A Fresnel lantern (pronounced frəˈnɛl or fruh-nel) is a common lantern used in theatre that employs a Fresnel lens to wash light over an area of the stage. The lens produces a wider, soft-edged beam than a spotlight or key light, and is commonly used for back light and top light.

==Description==

1: Cross section of a Fresnel lens
2: Cross section of a conventional plano-convex lens of equivalent power

The distinctive lens used in a Fresnel lantern is named after its inventor, Augustin-Jean Fresnel, who developed it for use in lighthouses. It has a 'stepped' appearance instead of the 'full' or 'smooth' face of other lenses. This allows the lens to focus the light by tilting each successive ring of glass slightly more steeply as its distance increases from the center. If the glass were completely flat, this would cause a corresponding pattern of circles of light, so Fresnel lenses are usually stippled on the flat side. This pattern of small bumps helps to break up the light passing through the lens and gives Fresnels their characteristic soft beam. This means that the intensity of the light is consistent across the spread of the beam of light, as opposed to being less intense around the edges as in an ellipsoidal reflector spotlight (ERS).
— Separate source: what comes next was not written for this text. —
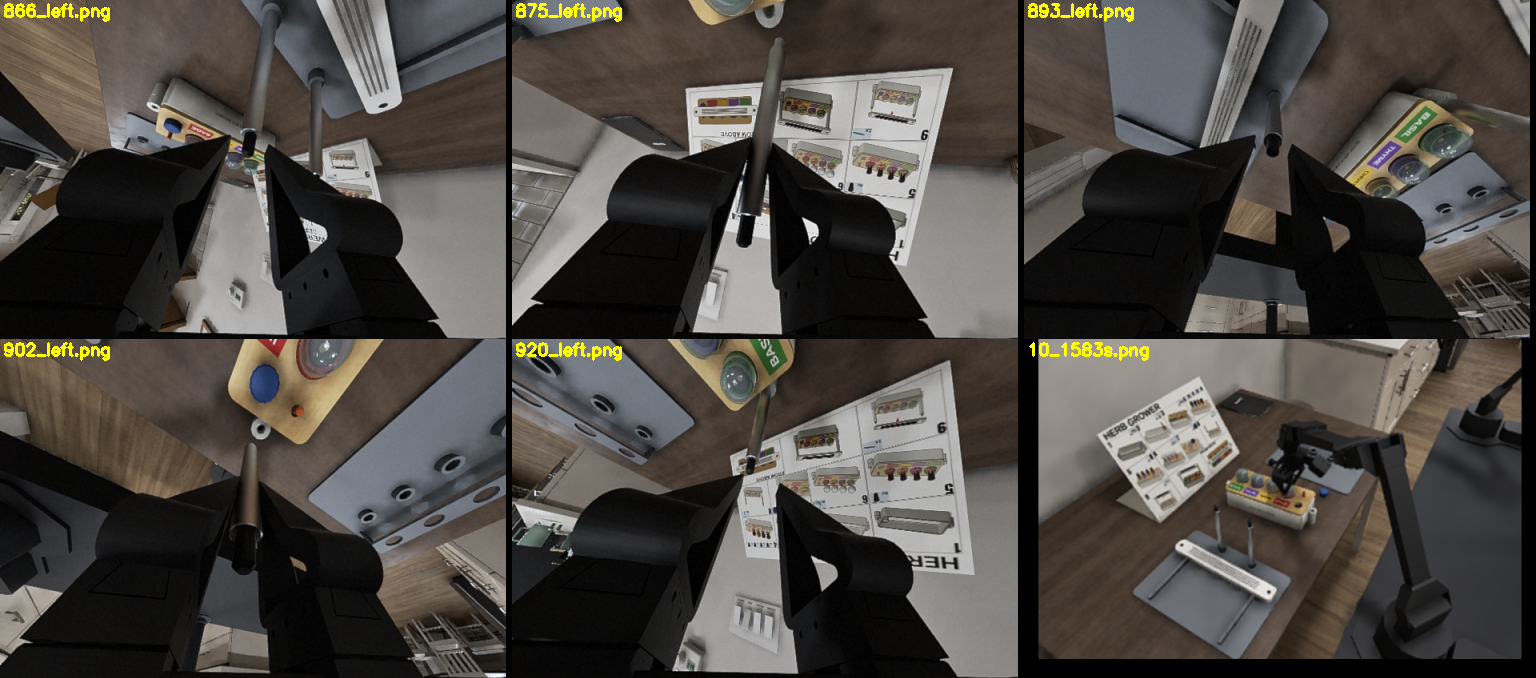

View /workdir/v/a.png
The stepped lens design also causes less heat buildup than does a plano-convex lens of the same angle.

==Construction==
Theatrical Fresnel lanterns are typically made in three-, six-, or eight-inch lens diameters, with lamps ranging in power from 150 W to 2,000 W. The three-inch variety is referred to as an inkie. Fresnel lenses can be placed close to the light source and are inexpensive to produce.

In film lighting lenses range in size from 2 to 24 inches, and lamp power between 150 W and 24,000 W.

Fresnels use a spherical reflector, with the filament of the lamp at its focus point. This effectively doubles the light delivered by the fixture, as all that is emitted backwards into the reflector is reflected back out the front. As with most lighting fixtures, the lamp and reflector cannot move independently, and are moved together as a unit to focus the beam. This is done by a slider on the bottom of the lantern, or a worm track and crank in the back of the unit. The lamps work best with their bases facing up, with bulb life shortened significantly when mounted upside down.

Since the reflector of a Fresnel lantern cannot be larger than its lens aperture, the lamps are not very efficient. Only the light emitted straight forward or backward (and redirected forward by the reflector) is utilized, with the rest absorbed by the casing as waste heat.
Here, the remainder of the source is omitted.